Mais l’absence de délai ne doit pas faire oublier l’existence de prescriptions particulières :
la prescription de l’action prévue par l’article 106 du dahir des obligations et contrats (c’est-à-dire notre code civil) qui est de cinq ans. et La déchéance quadriennale des dettes de l’Etat, prévue par l’article 143-3 du décret royal du 21 avril 1967 sur la comptabilité publique.
En outre, le requérant doit avoir en plus de la capacité, et l’intérêt, la qualité pour agir.

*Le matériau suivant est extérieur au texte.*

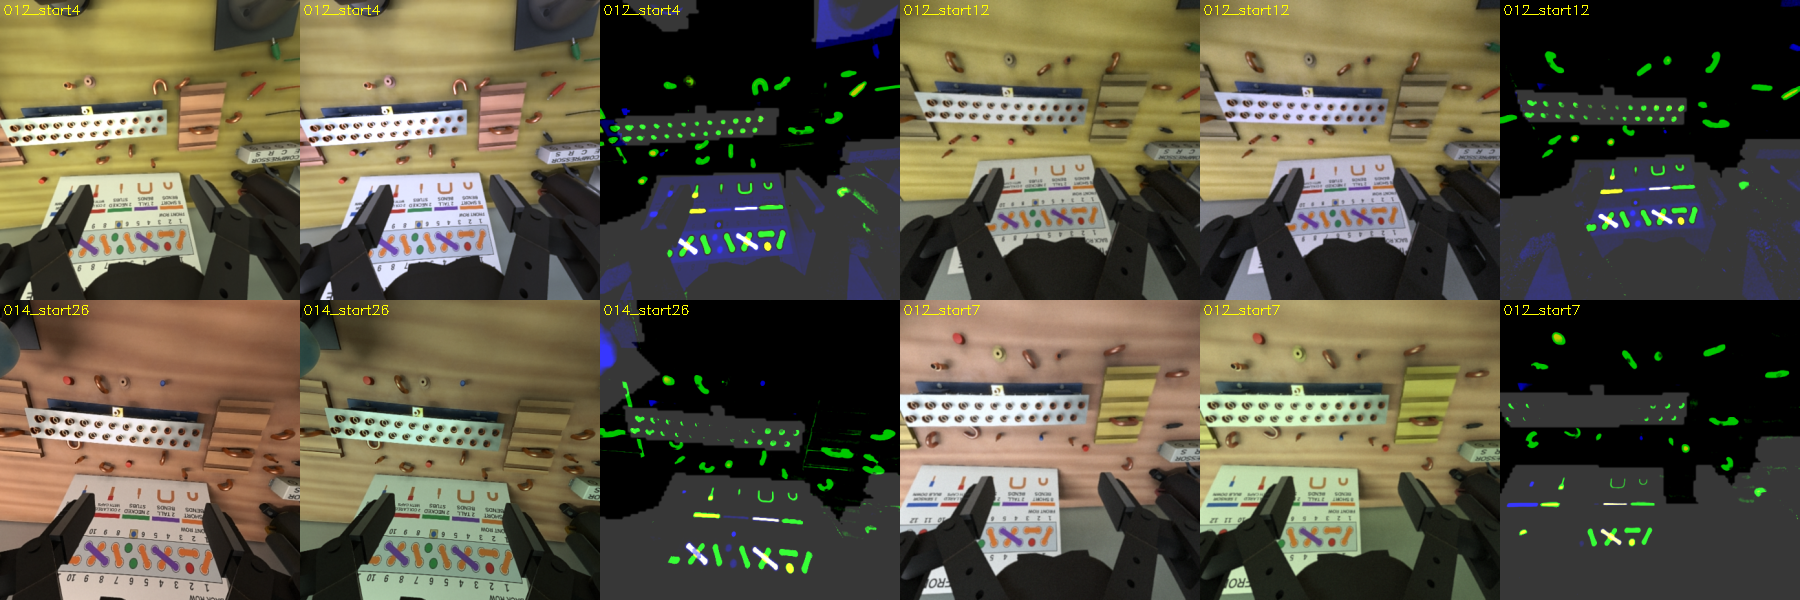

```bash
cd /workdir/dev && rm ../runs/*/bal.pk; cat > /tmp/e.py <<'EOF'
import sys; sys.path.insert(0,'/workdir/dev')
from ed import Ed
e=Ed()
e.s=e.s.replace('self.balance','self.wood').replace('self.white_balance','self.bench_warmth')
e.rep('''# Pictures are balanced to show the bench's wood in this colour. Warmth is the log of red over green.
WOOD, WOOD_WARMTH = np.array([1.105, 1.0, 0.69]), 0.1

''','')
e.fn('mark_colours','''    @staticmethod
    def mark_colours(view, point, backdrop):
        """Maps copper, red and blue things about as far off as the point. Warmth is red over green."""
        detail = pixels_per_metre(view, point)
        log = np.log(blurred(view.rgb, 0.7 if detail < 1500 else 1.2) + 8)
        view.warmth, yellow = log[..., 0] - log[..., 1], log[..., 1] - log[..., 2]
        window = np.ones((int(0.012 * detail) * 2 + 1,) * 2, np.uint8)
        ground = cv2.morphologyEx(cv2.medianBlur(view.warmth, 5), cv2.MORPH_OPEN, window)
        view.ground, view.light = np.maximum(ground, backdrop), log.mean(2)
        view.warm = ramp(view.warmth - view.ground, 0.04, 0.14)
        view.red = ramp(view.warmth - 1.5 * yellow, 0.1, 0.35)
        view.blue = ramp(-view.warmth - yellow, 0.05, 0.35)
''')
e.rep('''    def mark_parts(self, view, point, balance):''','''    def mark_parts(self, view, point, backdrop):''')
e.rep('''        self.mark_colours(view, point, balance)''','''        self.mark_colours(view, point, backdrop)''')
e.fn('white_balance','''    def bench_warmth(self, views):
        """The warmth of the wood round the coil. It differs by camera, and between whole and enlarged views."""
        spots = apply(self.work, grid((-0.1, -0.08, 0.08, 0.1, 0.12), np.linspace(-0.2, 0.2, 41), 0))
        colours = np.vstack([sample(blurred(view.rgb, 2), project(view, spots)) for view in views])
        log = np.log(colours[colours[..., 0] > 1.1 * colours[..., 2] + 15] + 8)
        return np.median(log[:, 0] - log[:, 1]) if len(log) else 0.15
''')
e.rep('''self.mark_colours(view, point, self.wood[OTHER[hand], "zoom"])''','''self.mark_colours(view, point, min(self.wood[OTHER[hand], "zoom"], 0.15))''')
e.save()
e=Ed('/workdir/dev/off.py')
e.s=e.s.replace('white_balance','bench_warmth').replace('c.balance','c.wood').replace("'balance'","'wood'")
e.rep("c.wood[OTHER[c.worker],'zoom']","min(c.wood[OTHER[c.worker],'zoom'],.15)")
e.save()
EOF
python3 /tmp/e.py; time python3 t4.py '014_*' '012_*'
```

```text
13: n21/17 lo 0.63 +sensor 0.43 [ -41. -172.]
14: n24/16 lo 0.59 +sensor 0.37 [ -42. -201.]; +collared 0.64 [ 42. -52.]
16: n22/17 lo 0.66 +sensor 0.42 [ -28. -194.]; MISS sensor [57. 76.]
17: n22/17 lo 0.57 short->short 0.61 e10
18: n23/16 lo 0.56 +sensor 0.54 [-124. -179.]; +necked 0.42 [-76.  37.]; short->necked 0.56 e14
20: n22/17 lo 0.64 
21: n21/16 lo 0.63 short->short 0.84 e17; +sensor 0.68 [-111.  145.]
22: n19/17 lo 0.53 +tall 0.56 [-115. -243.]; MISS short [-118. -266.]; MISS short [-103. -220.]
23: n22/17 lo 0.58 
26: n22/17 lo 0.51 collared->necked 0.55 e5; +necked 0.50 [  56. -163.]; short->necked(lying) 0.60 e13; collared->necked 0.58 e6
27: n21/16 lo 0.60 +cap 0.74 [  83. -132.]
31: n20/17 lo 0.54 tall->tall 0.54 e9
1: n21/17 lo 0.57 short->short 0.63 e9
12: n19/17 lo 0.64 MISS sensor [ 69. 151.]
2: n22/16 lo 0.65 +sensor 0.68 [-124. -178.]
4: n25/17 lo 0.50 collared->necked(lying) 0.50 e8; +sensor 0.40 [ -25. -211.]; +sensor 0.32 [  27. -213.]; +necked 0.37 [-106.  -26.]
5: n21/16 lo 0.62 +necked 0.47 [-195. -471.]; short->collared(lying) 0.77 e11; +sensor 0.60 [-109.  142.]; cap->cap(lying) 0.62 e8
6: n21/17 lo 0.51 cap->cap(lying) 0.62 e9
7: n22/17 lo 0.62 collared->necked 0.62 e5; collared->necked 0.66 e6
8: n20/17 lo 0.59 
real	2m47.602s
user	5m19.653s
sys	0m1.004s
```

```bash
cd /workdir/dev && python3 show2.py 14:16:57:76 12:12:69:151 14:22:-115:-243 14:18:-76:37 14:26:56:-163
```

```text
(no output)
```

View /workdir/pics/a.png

L’instruction et le jugement

L’évolution du procès se poursuit avec l’instruction prévue par les dispositions du code de procédure civile ; sauf que devant le Tribunal Administratif c’est le Commissaire Royal à la loi et au droit (et non plus le Ministère public) qui présente ses conclusions écrites et orales à l’audience, afin d’éclairer la juridiction sur tous les points de fait et de droit soulevés par l’affaire ; la clôture de cette instruction s’accompagne de la fixation de la date de l’audience ; enfin le procès s’achève avec le jugement qui doit comporter un certain nombre de mentions prévues par l’article 50 du code de procédure civile.

Les voies de recours

Celles-ci sont de deux sortes : les voies tendant à la rétraction du jugement ; il s’agit de l’opposition qui est ouverte à celui qui n’était pas présent à l’instance ; le jugement rendu par défaut peut faire l’objet d’une opposition, qui suspend l’exécution du jugement ; et de la tierce opposition qui permet à une personne, ni présente, ni représentée dans une instance, de s’opposer à un jugement qui préjudice à ses droits ; et les voies tendant à sa réformation. Ce sont les secondes, qui sont les plus utilisées : l’appel et la Cassation.

L’appel

Contrairement aux dispositions de la loi du 12 juillet 1991, qui prévoyait avant sa dernière réforme, que les jugements des Tribunaux Administratifs sont portés en appel devant la Cour Suprême ; désormais l’appel de ceux-ci doit être porté devant la Cour d’Appel Administrative ; suivant les formes et délais prévus par les articles 134 et suivants du Code de procédure civile.
La requête doit être présentée sous forme écrite dans le délai de 30 jours de la notification du jugement de 1ère instance ; elle doit être présentée par un avocat ; l’appel est dispensé de la taxe judiciaire. En appel, comme en 1ère instance, le procès est suivi par un conseiller rapporteur, qui est responsable de l’instruction.

Le recours en cassation

La Cour Suprême statue sur les pourvois intentés contre les arrêts des Cours d’Appel, conformément aux nouvelles dispositions de la loi de 1991, et de celles du Code de procédure Civile.